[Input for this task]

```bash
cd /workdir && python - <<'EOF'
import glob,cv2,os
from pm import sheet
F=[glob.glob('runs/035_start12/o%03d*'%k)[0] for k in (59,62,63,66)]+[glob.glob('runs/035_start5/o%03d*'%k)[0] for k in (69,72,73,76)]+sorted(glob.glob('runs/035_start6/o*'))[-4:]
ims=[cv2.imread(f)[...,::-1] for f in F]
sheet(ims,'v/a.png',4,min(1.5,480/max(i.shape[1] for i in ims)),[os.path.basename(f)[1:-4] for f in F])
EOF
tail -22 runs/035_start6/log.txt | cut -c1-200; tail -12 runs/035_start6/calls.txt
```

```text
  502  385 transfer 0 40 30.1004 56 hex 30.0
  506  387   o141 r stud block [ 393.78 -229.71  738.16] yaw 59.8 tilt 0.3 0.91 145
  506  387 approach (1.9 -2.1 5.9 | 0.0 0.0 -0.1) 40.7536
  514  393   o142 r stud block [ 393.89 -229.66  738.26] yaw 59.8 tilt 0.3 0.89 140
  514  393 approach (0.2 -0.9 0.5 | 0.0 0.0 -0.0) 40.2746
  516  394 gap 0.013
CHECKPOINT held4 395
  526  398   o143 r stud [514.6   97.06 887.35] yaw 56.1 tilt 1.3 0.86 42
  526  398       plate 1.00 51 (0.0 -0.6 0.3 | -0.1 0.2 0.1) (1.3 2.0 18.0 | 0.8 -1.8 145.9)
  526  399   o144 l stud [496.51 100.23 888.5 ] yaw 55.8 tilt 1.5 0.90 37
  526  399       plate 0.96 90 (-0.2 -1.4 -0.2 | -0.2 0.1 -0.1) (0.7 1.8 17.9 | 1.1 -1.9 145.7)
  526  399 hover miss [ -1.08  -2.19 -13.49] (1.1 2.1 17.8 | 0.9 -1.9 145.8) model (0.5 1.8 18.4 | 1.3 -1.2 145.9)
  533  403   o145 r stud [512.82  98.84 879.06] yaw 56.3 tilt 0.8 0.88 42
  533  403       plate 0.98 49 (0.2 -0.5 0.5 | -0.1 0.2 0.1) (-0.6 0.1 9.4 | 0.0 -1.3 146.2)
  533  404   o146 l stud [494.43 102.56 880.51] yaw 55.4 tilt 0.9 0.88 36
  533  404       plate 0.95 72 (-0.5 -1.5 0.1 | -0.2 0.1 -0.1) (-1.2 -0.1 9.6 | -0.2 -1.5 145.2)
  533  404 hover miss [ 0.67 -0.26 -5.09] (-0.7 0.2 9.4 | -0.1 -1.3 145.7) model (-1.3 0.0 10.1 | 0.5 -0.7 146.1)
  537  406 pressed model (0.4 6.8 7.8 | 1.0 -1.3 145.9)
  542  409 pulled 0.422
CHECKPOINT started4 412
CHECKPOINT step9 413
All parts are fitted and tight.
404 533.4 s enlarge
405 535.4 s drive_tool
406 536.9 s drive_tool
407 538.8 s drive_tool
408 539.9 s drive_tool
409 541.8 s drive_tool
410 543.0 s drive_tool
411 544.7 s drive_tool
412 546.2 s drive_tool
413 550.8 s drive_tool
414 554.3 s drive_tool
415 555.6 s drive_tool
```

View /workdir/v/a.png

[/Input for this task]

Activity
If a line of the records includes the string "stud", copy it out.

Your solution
  506  387   o141 r stud block [ 393.78 -229.71  738.16] yaw 59.8 tilt 0.3 0.91 145
  514  393   o142 r stud block [ 393.89 -229.66  738.26] yaw 59.8 tilt 0.3 0.89 140
  526  398   o143 r stud [514.6   97.06 887.35] yaw 56.1 tilt 1.3 0.86 42
  526  399   o144 l stud [496.51 100.23 888.5 ] yaw 55.8 tilt 1.5 0.90 37
  533  403   o145 r stud [512.82  98.84 879.06] yaw 56.3 tilt 0.8 0.88 42
  533  404   o146 l stud [494.43 102.56 880.51] yaw 55.4 tilt 0.9 0.88 36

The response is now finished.